O rosto da jovem corou, o rapaz estava pronto para tomar um tapa muito bem dado no rosto. Mas não foi o que aconteceu. Azul se aproximou do rapaz e os dois se acomodaram um perto do outro. Ela ficou sentada por entre as pernas do rapaz, deixando que ele a abraçasse, apoiasse sua cabeça em seu ombro e ela encostasse sua cabeça na dele.

– Melhor? – Serio perguntou rindo atoa.

– Melhor... – Ela disse se acomodando.

Serio e Azul tinham certa intimidade um com o outro, a amizade deles aos poucos estava deixando de ser só companheirismo de equipe.

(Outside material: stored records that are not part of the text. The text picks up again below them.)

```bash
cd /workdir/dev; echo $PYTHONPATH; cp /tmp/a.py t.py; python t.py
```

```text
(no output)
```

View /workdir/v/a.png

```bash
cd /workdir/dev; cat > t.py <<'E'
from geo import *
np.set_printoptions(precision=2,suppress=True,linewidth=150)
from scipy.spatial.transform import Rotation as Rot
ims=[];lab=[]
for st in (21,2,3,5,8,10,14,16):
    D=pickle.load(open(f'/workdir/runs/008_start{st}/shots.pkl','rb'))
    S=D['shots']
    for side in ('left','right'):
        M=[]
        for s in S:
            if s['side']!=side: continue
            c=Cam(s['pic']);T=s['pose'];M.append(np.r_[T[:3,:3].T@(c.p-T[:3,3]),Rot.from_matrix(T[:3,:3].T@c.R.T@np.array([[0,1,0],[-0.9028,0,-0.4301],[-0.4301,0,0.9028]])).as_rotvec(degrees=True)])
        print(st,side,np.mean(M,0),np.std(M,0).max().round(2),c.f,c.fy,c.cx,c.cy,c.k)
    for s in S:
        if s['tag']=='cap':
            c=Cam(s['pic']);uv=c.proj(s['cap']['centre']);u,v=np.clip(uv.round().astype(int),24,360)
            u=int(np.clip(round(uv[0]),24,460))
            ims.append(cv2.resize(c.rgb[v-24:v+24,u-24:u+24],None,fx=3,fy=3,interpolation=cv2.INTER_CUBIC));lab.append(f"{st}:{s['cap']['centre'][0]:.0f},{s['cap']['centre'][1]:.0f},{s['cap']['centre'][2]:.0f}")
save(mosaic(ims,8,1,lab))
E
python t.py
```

Ele ainda era tímido para dizer o que sentia por ela, o que o deixava louco. Azul nunca sentiu curiosidade para perguntar por que o rapaz a tratava assim. Já estava tão acostumada a ser tratada como princesa na sala, todos se auto intitulando plebeus perante a ela, um costume que ela nunca pediu para ter, simplesmente ganhou. Ela sentiu os dedos do rapaz acariciando suas mãos e olhou para ele de canto de olho. Serio as alisava com uma delicadeza, como se estivesse tocando uma fina e bem cara boneca de porcelana.

Por um instante, sentiu uma curiosidade de perguntar...

– Serio... Posso te fazer uma pergunta? – Azul disse se afastando do corpo dele e sentando na frente.

– P-pode... O que você quiser... – Serio disse gaguejando, com medo do que ela poderia perguntar.

– Porque você me trata assim?

– C-como assim?

– Me trata como princesa... Mas... De uma forma diferente... Você não parece me idolatrar... – Azul já havia entendido o problema do rapaz, mas se fingiu de desentendida.

Serio ficou mais corado que vestido de vilã de novela. Era agora.

– B-bem...- Ele não conseguia falar- Argh... Bem... Uma dama como você merece ser tratada com o devido respeito.

– Uma dama? Você me acha uma dama?

– Não existem palavras que descrevam você... – Serio deixa escapar, tapa a boca e se vira envergonhado.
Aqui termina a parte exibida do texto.